The dark figure stands beneath the tree, begins walking toward him. It seems the climbing stars should hook and carry him in the void, but he is like the truth of iron—impervious and immovable.
It stands before him, regards him—as it has so many times—with his face and his eyes. No halo gilds his leonine mane.
Then who better to burn them?
For Sranc, the ground was meat, and so the desolation of the land was complete. The Neleöst had fallen unnaturally calm, lapping the grey bea
ches with swampish lassitude. It climbed into a distance bleak for want of feature, the line of the horizon smeared from existence, so that Creation coiled without demarcation into the greater scroll of the sky. Their left flank secure, the Men of the Circumfix crossed the southern marches of what had once been Aörsi, the most warlike of the great High Norsirai nations. Illawor, the province had been called, and in ancient times, it had been quilted with fields of sorghum and other hardy cereals. The Ordealmen spied the ruins of what they thought were small forts peppered across the despoiled landscape, but were in fact ancient byres. Every homestead had been a bastion in ancient Aörsi ere the First Apocalypse. Men slept with their swords, wives with their bows. Children were taught how to commit suicide. Skûlsirai, they called themselves, the “Shield-People”.

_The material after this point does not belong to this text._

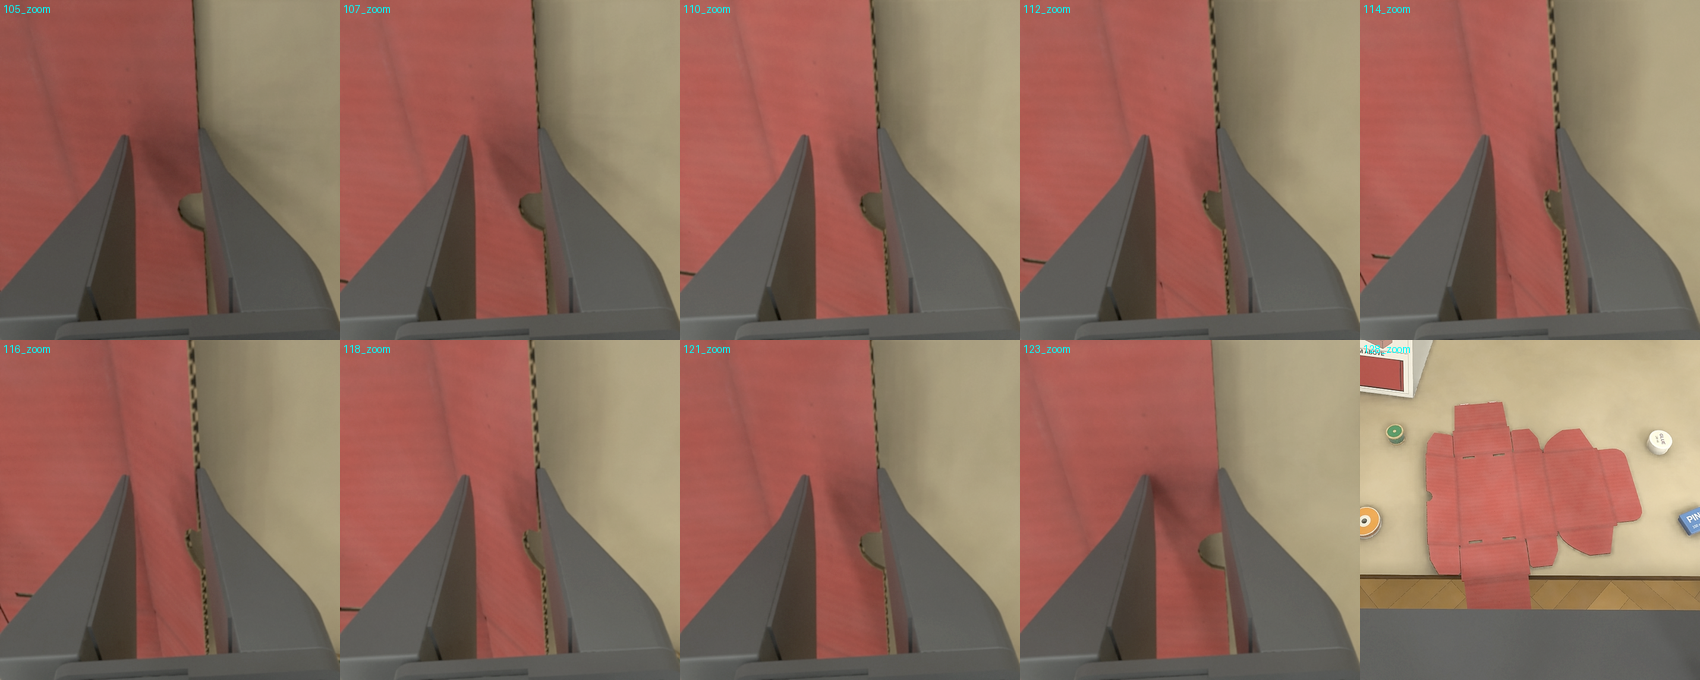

Now the Great Ordeal chased the Horde across the waste that remained of their land, consuming those Sranc they butchered as they marched. New names were needed, given the revulsion and disgust milled into their existing epithets. To eat Sranc or skinnies or muckers was to eat excrement or vomit or even worse. The Ainoni began calling them “Catfish”, for the slicked skin, the pallor, and because they swore the beasts tasted like the black rivers roping the Secharib Plains. But the name soon fell into disfavour. Despite the advantage of euphemism, it seemed too flaccid a term to capture the madness of eating the creatures.
“Meat” soon became the term of choice, at once generic and visceral, a symbolic condensation of both the fact of their obscenity and the point. To eat was to dominate, to conquer as they needed to conquer. But it was horror as well, for their nightly feast could be nothing other than horror, the encampment dazzled with bonfires, greasy for shadow, adorned with innumerable dismemberments, butchered Sranc swinging on ropes, heaped into seeping piles, their innards coiled in oily puddles of violet and black.
None could say precisely when it happened, when feast had become bacchanal, when dining had become something more than chewing and swallowing—something darker. At first, only the most sensitive souls among them could discern the difference, how a growl seemed to perpetually hang from the back of their throat, and a savagery from the back of their soul—a furious inkling that others seemed more and more prone to act out. Only they could sense that the Meat was changing them and their brothers—and not for the better. What had been wary became ever more reckless. What was measured became garish by imperceptible degrees.